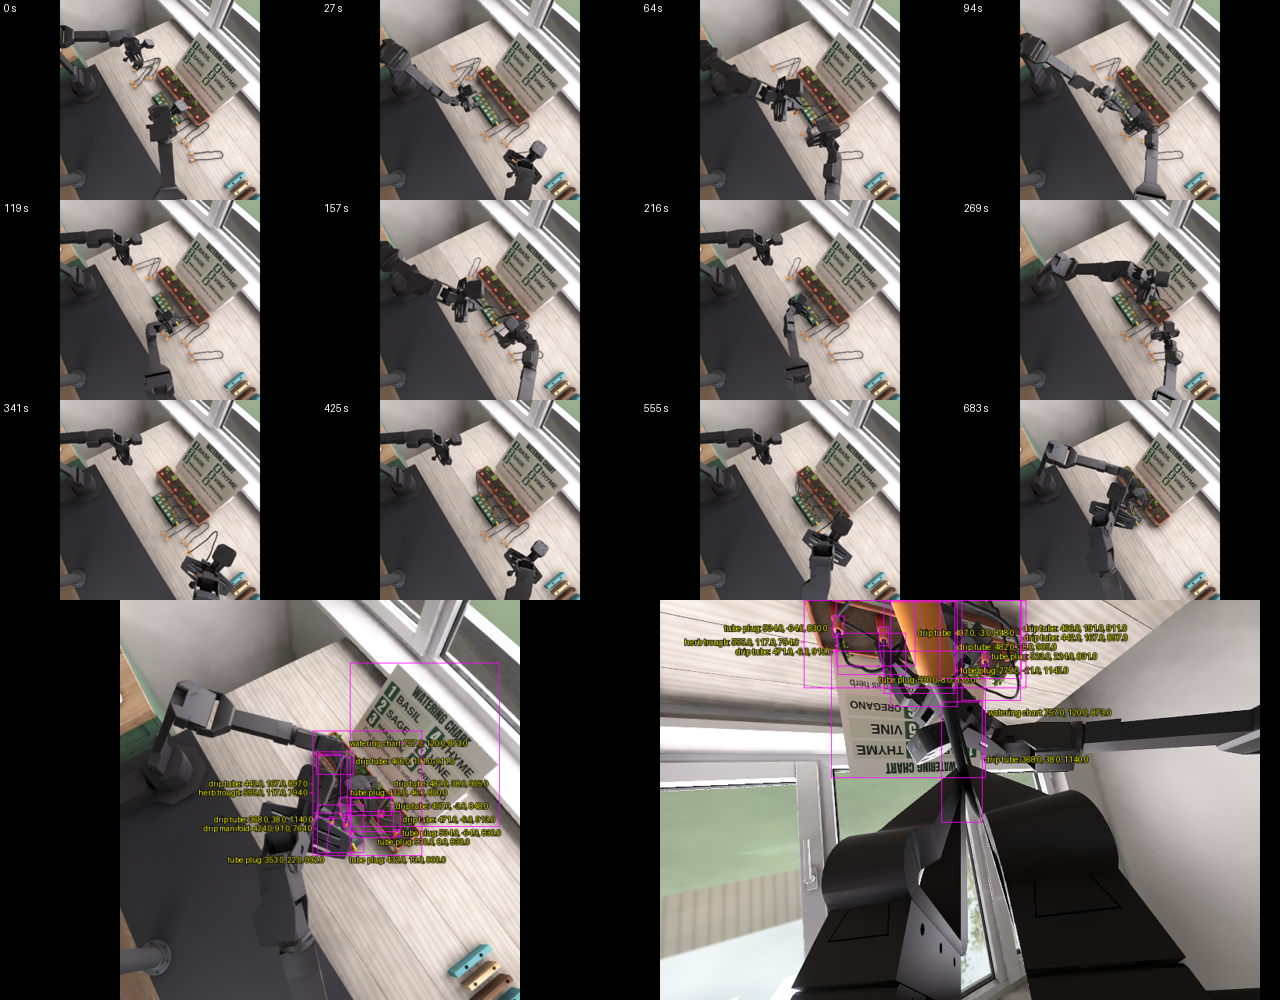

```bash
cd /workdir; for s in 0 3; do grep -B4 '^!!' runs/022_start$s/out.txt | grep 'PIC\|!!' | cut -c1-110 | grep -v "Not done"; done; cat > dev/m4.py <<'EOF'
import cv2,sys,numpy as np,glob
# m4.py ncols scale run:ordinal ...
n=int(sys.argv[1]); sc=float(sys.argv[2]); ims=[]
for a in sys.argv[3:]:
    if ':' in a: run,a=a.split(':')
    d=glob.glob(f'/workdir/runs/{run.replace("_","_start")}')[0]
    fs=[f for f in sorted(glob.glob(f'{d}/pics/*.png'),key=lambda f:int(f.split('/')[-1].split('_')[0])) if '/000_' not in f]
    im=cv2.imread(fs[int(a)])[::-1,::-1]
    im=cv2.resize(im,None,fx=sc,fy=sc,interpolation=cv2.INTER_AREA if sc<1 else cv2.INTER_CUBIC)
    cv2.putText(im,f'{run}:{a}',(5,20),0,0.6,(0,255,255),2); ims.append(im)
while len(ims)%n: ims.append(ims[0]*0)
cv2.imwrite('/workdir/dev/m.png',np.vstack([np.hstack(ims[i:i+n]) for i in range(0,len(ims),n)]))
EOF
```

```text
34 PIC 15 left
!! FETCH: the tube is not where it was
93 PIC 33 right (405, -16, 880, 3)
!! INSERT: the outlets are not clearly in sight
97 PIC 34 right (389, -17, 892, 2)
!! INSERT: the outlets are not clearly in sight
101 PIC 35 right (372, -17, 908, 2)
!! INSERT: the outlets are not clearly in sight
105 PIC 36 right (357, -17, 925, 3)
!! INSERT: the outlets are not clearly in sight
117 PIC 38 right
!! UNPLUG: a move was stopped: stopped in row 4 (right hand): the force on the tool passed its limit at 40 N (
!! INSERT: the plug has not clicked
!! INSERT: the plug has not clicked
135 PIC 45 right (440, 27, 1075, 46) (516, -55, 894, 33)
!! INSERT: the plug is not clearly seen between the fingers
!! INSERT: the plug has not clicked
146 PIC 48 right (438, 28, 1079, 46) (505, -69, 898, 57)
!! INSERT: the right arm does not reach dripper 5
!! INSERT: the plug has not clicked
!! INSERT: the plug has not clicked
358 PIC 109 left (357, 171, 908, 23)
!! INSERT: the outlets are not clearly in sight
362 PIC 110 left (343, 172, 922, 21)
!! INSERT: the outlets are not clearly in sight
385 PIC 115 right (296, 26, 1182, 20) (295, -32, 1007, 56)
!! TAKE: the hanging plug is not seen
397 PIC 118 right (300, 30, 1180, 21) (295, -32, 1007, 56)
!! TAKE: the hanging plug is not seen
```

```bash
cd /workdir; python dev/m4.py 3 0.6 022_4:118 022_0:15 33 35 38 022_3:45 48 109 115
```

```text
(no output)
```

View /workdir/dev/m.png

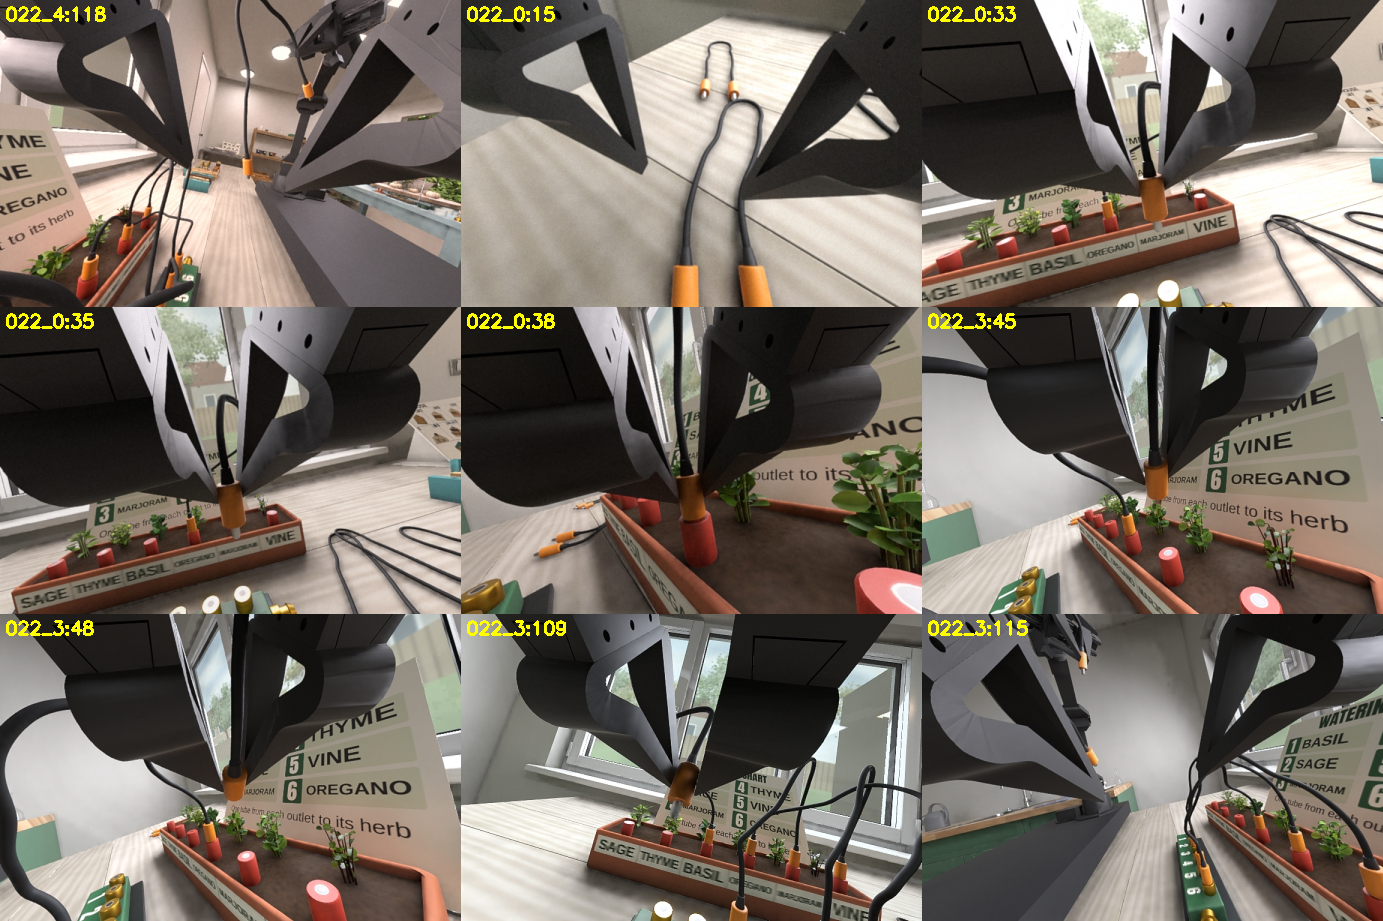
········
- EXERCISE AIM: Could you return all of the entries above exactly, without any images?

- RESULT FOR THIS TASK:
```bash
cd /workdir; for s in 0 3; do grep -B4 '^!!' runs/022_start$s/out.txt | grep 'PIC\|!!' | cut -c1-110 | grep -v "Not done"; done; cat > dev/m4.py <<'EOF'
import cv2,sys,numpy as np,glob
# m4.py ncols scale run:ordinal ...
n=int(sys.argv[1]); sc=float(sys.argv[2]); ims=[]
for a in sys.argv[3:]:
    if ':' in a: run,a=a.split(':')
    d=glob.glob(f'/workdir/runs/{run.replace("_","_start")}')[0]
    fs=[f for f in sorted(glob.glob(f'{d}/pics/*.png'),key=lambda f:int(f.split('/')[-1].split('_')[0])) if '/000_' not in f]
    im=cv2.imread(fs[int(a)])[::-1,::-1]
    im=cv2.resize(im,None,fx=sc,fy=sc,interpolation=cv2.INTER_AREA if sc<1 else cv2.INTER_CUBIC)
    cv2.putText(im,f'{run}:{a}',(5,20),0,0.6,(0,255,255),2); ims.append(im)
while len(ims)%n: ims.append(ims[0]*0)
cv2.imwrite('/workdir/dev/m.png',np.vstack([np.hstack(ims[i:i+n]) for i in range(0,len(ims),n)]))
EOF
```

```text
34 PIC 15 left
!! FETCH: the tube is not where it was
93 PIC 33 right (405, -16, 880, 3)
!! INSERT: the outlets are not clearly in sight
97 PIC 34 right (389, -17, 892, 2)
!! INSERT: the outlets are not clearly in sight
101 PIC 35 right (372, -17, 908, 2)
!! INSERT: the outlets are not clearly in sight
105 PIC 36 right (357, -17, 925, 3)
!! INSERT: the outlets are not clearly in sight
117 PIC 38 right
!! UNPLUG: a move was stopped: stopped in row 4 (right hand): the force on the tool passed its limit at 40 N (
!! INSERT: the plug has not clicked
!! INSERT: the plug has not clicked
135 PIC 45 right (440, 27, 1075, 46) (516, -55, 894, 33)
!! INSERT: the plug is not clearly seen between the fingers
!! INSERT: the plug has not clicked
146 PIC 48 right (438, 28, 1079, 46) (505, -69, 898, 57)
!! INSERT: the right arm does not reach dripper 5
!! INSERT: the plug has not clicked
!! INSERT: the plug has not clicked
358 PIC 109 left (357, 171, 908, 23)
!! INSERT: the outlets are not clearly in sight
362 PIC 110 left (343, 172, 922, 21)
!! INSERT: the outlets are not clearly in sight
385 PIC 115 right (296, 26, 1182, 20) (295, -32, 1007, 56)
!! TAKE: the hanging plug is not seen
397 PIC 118 right (300, 30, 1180, 21) (295, -32, 1007, 56)
!! TAKE: the hanging plug is not seen
```

```bash
cd /workdir; python dev/m4.py 3 0.6 022_4:118 022_0:15 33 35 38 022_3:45 48 109 115
```

```text
(no output)
```

View /workdir/dev/m.png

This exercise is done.